10 Heartwarming Facts About Miracle on 34th Street

20th Century Fox
20th Century Fox

For more than 70 years, George Seaton’s Miracle on 34th Street has been a go-to holiday classic. Starring Maureen O’Hara, John Payne, Edmund Gwenn, and Natalie Wood, the film follows a wise-beyond-her-years little girl, her nonbeliever mom, and their lawyer neighbor as they defend the existence of Santa Claus in a New York City courtroom. Suffice it to say, it’s the kind of spirited, burst-your-heart movie that makes you want to spread the Christmas cheer. Now, get to know more about the timeless classic with these 10 things you might not have known about Miracle on 34th Street.

1. THE MOVIE WAS ORIGINALLY CALLED THE BIG HEART.

According to Turner Classic Movies, it was director George Seaton who lobbied for the name The Big Heart. “I am crazy about the title The Big Heart. If we can clear it, it is a natural,” wrote Seaton in a memo to producer William Perlberg. “It is the kind of title like Sentimental Journey [1946] that made such a hit previously with [John Payne and Maureen O’Hara].” It didn’t stick with American audiences, but it was first released under that title in the U.K.

2. VALENTINE DAVIES WAS INSPIRED TO WRITE THE STORY WHILE STANDING IN A LONG LINE AT A DEPARTMENT STORE.

According to TCM, Davies got the idea for the film during the hustle and bustle of the holiday season. The long lines and chaos left him to wonder what Santa would’ve thought about such commercialization. After writing the story, he gave the idea to Seaton to turn into a script. In 1947, when the film was released in theaters, Davies also released his novella version of the story.

3. THE STUDIO DIDN’T GET THE CONSENT OF MACY’S AND GIMBELS UNTIL AFTER FILMING HAD CONCLUDED.

Despite the fact that both Macy’s and Gimbels figure prominently in the story, the studio took a gamble by not getting the companies to sign off before using their names. According to TCM, the studio made the companies aware they were going into production, but refused to share footage until filming was completed. Luckily, both department stores were satisfied with the final product.

4. EDMUND GWENN REALLY PLAYED SANTA IN THE 1946 MACY’S THANKSGIVING DAY PARADE.

The parade scene was entirely real, and Maureen O’Hara’s autobiography proves it. “Those sequences, like the one with Edmund riding in the sleigh and waving to the cheering crowd, were real-life moments in the 1946 Macy’s parade,” she wrote. “It was a mad scramble to get all the shots we needed, and we got to do each scene only once.

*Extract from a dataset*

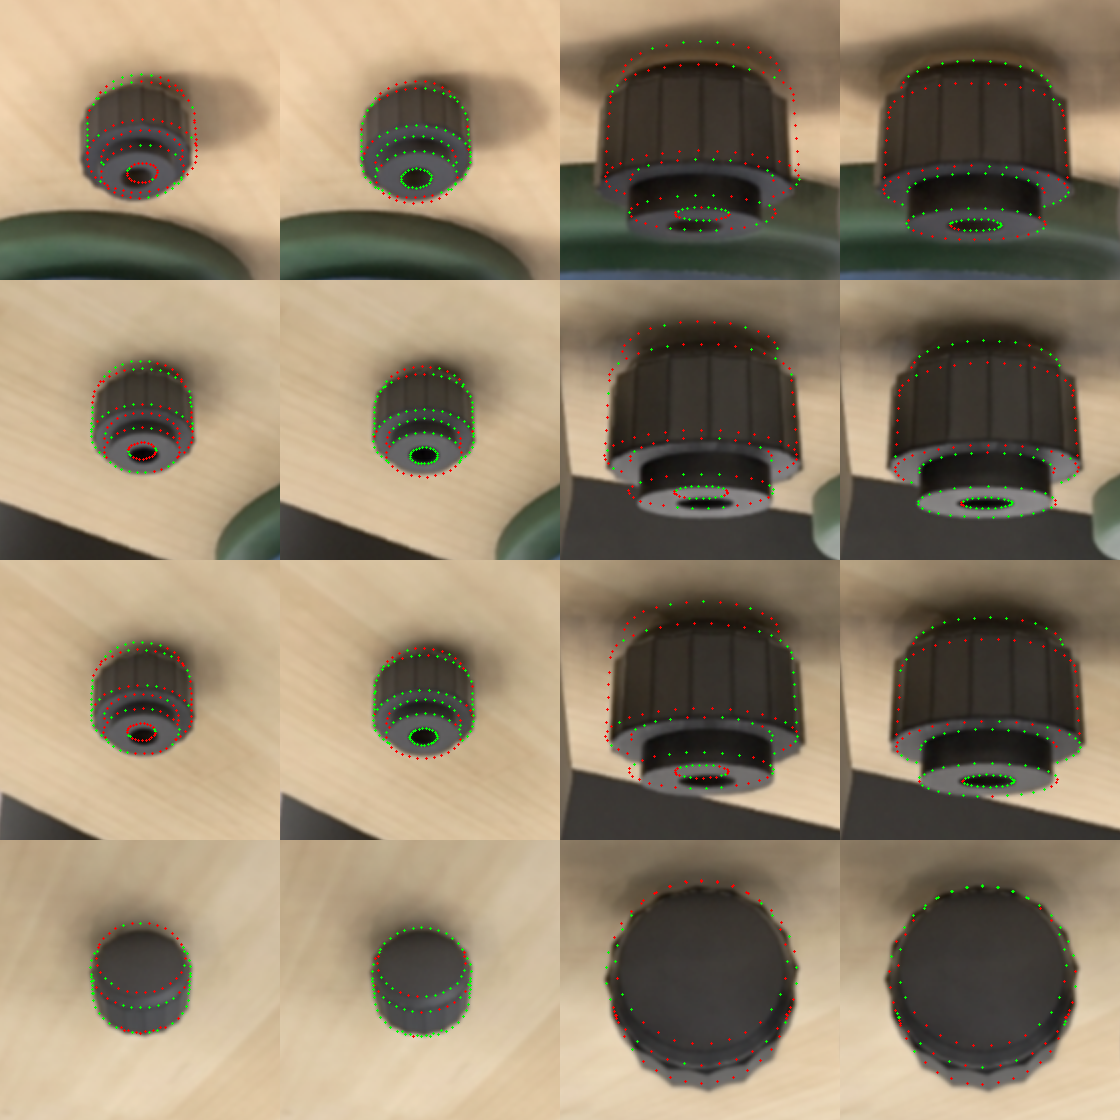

It was bitterly cold that day, and Edmund and I envied Natalie and John Payne, who were watching the parade from a window.”

5. THE FILM WAS RELEASED IN THE SUMMER.

Despite being a Christmas movie, Fox’s studio head pushed for the film to be released in the summer. “[Darryl] Zanuck wasn’t sure it would be a success, so he had it released in June, when movie attendance is highest, rather than wait for Christmas,” wrote O’Hara in 'Tis Herself. “In fact, the publicity campaign barely talked about Christmas at all.” Clearly, the strategy worked.

6. NATALIE WOOD STILL BELIEVED IN SANTA.


20th Century Fox

Natalie Wood was eight years old while filming Miracle on 34th Street. “I still vaguely believed in Santa Claus,” said Wood, as recorded in her biography, written by Suzanne Finstad. “I guess I had an inkling that maybe it wasn’t so, but I really did think that Edmund Gwenn was Santa. I had never seen him without his beard because he used to come in early in the morning and spend several hours putting on this wonderful beard and mustache. And at the end of the shoot, when we had a set party, I saw this strange man, without the beard, and I just couldn’t get it together.”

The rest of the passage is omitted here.